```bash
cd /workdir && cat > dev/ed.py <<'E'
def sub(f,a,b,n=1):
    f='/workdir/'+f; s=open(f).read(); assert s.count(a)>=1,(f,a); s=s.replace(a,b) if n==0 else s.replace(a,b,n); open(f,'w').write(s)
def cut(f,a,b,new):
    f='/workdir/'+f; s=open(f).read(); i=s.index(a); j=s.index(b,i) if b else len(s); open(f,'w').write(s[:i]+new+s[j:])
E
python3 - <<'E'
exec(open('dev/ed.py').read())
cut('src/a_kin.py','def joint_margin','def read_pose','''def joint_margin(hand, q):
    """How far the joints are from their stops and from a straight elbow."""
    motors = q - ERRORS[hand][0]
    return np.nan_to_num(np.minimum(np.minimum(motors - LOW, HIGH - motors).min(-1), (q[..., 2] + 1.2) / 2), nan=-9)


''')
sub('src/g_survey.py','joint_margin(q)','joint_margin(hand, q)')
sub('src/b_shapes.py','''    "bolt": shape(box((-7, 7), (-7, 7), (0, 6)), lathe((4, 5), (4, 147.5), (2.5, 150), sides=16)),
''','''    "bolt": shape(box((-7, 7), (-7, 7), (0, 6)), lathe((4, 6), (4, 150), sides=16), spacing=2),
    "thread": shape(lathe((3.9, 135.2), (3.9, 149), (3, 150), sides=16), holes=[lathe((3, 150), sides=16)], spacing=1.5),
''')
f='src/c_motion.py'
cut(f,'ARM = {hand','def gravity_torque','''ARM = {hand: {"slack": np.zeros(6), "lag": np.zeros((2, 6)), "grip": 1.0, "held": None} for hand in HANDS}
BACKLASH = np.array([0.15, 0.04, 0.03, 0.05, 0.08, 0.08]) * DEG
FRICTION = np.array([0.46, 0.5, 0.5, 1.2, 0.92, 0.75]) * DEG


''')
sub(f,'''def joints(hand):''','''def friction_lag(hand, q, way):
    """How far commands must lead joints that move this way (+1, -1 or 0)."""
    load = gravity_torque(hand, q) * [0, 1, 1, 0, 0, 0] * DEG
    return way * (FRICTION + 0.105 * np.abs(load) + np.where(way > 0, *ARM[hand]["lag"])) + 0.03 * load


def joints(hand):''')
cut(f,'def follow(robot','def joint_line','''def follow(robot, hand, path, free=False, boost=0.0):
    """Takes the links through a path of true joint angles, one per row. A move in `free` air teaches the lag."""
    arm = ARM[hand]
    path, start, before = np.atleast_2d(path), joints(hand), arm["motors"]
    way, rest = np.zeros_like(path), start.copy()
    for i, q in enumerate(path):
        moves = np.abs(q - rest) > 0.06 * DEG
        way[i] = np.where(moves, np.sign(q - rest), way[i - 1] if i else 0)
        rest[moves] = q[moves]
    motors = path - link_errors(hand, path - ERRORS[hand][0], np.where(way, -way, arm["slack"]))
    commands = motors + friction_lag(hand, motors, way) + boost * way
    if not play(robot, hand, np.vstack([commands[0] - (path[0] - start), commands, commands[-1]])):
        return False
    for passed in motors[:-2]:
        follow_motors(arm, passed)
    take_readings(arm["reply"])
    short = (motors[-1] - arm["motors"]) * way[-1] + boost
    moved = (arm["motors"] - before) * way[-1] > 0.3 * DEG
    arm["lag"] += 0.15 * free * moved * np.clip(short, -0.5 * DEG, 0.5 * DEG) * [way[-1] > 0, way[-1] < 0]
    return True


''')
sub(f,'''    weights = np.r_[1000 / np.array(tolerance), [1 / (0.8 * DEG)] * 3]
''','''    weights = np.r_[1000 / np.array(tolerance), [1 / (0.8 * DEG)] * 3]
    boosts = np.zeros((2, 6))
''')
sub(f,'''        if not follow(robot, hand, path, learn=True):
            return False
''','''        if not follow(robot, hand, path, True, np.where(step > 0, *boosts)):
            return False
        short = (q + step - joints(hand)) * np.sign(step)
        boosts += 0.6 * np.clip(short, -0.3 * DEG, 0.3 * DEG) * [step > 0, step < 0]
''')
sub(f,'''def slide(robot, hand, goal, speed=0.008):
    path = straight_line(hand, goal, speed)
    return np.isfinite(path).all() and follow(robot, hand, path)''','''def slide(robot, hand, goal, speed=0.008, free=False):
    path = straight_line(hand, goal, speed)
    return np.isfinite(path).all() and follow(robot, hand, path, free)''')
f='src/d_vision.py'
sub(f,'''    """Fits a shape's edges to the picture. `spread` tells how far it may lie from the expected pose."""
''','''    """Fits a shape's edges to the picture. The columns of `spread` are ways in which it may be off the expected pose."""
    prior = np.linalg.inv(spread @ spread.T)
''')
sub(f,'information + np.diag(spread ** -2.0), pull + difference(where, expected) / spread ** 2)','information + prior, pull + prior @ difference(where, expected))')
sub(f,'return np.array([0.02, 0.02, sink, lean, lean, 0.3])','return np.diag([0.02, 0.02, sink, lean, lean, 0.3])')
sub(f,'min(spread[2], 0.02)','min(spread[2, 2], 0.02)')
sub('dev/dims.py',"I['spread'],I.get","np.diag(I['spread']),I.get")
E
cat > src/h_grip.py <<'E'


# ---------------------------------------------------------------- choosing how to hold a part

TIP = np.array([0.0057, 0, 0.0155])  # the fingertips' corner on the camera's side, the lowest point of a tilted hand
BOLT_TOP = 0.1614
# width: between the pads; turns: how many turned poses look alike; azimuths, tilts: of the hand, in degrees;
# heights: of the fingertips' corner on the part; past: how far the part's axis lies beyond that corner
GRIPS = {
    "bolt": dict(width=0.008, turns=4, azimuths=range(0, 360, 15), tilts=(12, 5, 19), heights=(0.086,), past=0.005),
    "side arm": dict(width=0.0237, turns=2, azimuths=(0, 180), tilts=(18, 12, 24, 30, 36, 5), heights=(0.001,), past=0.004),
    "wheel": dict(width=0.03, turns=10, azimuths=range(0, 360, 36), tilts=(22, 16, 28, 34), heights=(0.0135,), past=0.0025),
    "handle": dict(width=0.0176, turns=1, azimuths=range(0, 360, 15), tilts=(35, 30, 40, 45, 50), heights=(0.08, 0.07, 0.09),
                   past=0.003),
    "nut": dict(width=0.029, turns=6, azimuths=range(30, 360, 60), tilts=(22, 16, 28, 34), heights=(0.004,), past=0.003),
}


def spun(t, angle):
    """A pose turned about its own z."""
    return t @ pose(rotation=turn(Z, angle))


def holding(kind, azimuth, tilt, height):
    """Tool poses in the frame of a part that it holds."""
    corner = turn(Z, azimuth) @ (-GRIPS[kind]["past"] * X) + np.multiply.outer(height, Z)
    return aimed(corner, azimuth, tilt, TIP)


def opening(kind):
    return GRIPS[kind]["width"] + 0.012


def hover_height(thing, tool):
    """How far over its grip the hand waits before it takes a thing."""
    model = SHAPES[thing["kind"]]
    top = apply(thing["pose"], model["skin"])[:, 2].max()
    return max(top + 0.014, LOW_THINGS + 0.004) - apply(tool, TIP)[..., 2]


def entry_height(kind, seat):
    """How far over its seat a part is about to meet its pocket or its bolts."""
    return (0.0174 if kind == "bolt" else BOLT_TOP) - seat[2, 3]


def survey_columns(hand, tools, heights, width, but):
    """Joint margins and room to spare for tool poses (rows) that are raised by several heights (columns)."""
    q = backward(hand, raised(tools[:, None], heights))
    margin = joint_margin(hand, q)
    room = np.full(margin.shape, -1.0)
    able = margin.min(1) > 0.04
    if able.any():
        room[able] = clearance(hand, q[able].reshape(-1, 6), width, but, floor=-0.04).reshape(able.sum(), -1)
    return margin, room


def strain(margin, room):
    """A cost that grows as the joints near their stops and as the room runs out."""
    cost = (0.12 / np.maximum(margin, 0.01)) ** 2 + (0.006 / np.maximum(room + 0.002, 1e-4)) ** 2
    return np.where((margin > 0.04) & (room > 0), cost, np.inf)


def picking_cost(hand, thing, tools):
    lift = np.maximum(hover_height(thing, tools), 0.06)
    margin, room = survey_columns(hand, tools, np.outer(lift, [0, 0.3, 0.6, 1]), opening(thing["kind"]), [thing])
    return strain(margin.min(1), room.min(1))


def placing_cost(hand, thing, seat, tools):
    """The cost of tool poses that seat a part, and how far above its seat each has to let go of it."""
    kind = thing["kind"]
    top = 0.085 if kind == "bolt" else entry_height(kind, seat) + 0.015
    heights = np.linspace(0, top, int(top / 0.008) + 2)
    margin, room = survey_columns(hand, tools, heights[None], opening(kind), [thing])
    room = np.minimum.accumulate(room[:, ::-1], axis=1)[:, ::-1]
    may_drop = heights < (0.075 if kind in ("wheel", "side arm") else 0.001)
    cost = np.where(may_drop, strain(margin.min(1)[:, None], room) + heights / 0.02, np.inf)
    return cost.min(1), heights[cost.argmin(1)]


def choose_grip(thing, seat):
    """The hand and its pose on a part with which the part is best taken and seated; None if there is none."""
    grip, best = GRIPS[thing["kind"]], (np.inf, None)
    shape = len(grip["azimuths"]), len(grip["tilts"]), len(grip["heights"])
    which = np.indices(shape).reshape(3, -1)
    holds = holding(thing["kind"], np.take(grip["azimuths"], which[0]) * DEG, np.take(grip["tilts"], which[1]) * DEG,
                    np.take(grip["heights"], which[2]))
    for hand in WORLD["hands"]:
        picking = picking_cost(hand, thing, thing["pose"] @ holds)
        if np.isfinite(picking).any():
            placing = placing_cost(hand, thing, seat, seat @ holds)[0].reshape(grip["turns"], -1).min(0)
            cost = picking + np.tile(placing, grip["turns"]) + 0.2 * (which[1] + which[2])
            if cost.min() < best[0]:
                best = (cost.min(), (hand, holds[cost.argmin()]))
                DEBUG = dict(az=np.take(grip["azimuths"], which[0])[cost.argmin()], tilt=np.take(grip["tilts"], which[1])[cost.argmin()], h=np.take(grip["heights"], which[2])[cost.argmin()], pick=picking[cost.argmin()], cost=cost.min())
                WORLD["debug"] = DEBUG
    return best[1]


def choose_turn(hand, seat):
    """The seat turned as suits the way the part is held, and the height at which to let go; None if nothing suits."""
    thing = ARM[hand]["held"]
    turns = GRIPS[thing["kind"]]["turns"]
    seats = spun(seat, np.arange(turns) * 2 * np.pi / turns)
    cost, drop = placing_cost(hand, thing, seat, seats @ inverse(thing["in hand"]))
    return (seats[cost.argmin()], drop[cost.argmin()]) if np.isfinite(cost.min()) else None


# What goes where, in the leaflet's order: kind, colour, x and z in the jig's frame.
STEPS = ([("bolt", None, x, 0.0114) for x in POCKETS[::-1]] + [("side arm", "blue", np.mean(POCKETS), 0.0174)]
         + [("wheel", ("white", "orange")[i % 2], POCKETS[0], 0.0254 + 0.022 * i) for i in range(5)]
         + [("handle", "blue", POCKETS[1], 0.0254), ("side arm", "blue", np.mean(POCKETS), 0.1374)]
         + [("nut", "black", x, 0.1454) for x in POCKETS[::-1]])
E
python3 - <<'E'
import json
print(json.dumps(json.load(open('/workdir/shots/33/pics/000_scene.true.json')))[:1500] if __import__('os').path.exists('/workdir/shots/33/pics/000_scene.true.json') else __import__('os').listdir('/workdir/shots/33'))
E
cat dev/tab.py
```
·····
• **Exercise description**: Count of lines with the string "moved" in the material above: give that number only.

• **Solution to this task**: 2